Huawei memperkenalkan reverse wireless charging pada Huawei Mate 20 Pro, ia bisa mengisi daya dengan menempelkan ponsel lain yang sudah mendukung wireless charging ke bodi belakangnya. Samsung merilis Galaxy S10 yang bisa membaca sidik jari dengan teknologi ultrasonik di bawah layar. Tak cukup dengan satu kamera belakang, pabrikan menambahnya dengan banyak kamera. Sebutlah Nokia 9 yang rumornya akan punya 5 kamera belakang dan 1 depth sensor.

Teknologi baru biasanya diterapkan pada kelas flagship terlebih dahulu, ponsel dengan kasta tertinggi. Baru kemudian diadopsi oleh kelas di bawahnya : mid range dan entry level. Lihatlah bagaimana sidik jari dikenalkan di iPhone 5S, beberapa tahun kemudian bisa dijumpai di ponsel harga satu jutaan.

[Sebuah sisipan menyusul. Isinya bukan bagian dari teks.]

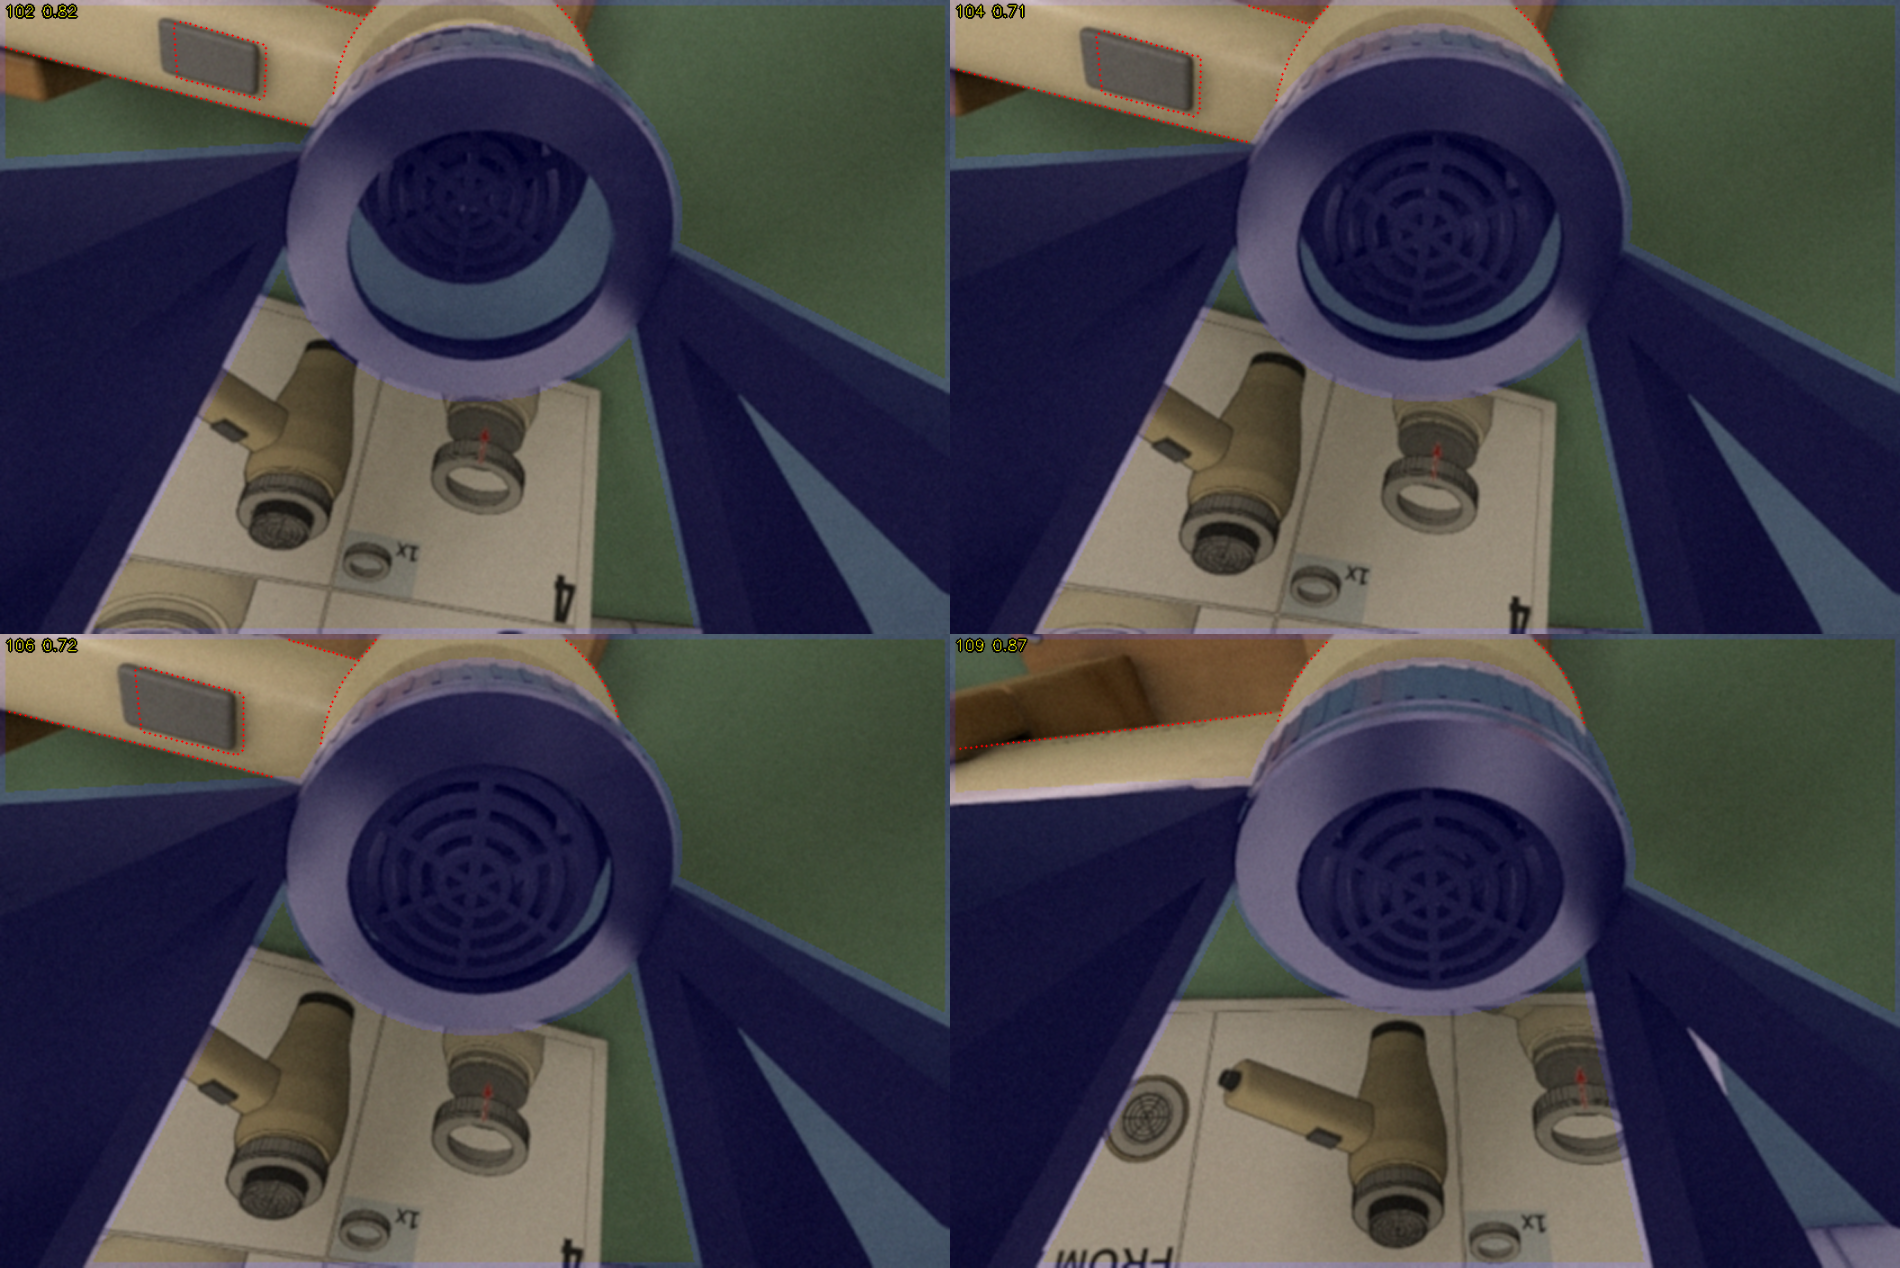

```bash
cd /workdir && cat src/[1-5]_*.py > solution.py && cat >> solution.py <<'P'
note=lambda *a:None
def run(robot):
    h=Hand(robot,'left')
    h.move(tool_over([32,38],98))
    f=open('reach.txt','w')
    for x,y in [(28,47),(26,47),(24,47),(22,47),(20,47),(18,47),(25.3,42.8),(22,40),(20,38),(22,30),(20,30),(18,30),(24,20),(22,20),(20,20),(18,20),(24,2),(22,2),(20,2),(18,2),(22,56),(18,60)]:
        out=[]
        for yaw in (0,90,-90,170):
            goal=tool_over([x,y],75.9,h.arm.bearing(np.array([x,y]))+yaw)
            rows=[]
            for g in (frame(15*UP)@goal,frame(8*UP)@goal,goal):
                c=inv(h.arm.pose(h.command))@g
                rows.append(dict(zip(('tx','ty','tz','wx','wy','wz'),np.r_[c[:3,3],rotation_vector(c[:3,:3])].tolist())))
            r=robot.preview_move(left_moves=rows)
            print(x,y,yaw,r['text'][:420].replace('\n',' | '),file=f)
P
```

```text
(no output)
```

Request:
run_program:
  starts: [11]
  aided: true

Lalu, apa saja yang menjadi tren fitur ponsel di tahun 2019? Tufiddin.com mencoba memprediksinya.

Koneksi 5G

5G perlahan akan diadopsi oleh pabrikan ponsel dan operator. Biasanya akan dimulai dari ponsel flagship. Seperti Galaxy S10 versi 5G. Huawei juga sudah memulai pengembangannya. 5G menawarkan kualitas dan kecepatan internet yang lebih baik.

Layar Lipat

Fold-App-Transition_resize_md.jpg

Samsung Galaxy Fold juga diperkenalkan di Galaxy Unpacked 20 Februari 2019 lalu. Ponsel itu bisa dibuka menjadi sebuah tablet berukuran 7 inch. Walaupun masih terbilang baru. Tren layar lipat bisa jadi diikuti oleh pabrikan lain. Dengan segmentasi pasar yang masih terbatas tentunya.

Layar Tetap Luas

iphone-6s-plus-iphons-6s-iphone-se-front-hero

Saya penggemar layar yang tak luas-luas amat. Ukuran 5,5 inch sudah saya anggap besar. Sayangnya tak banyak pabrikan yang mengeluarkan ponsel-ponsel berlayar kecil.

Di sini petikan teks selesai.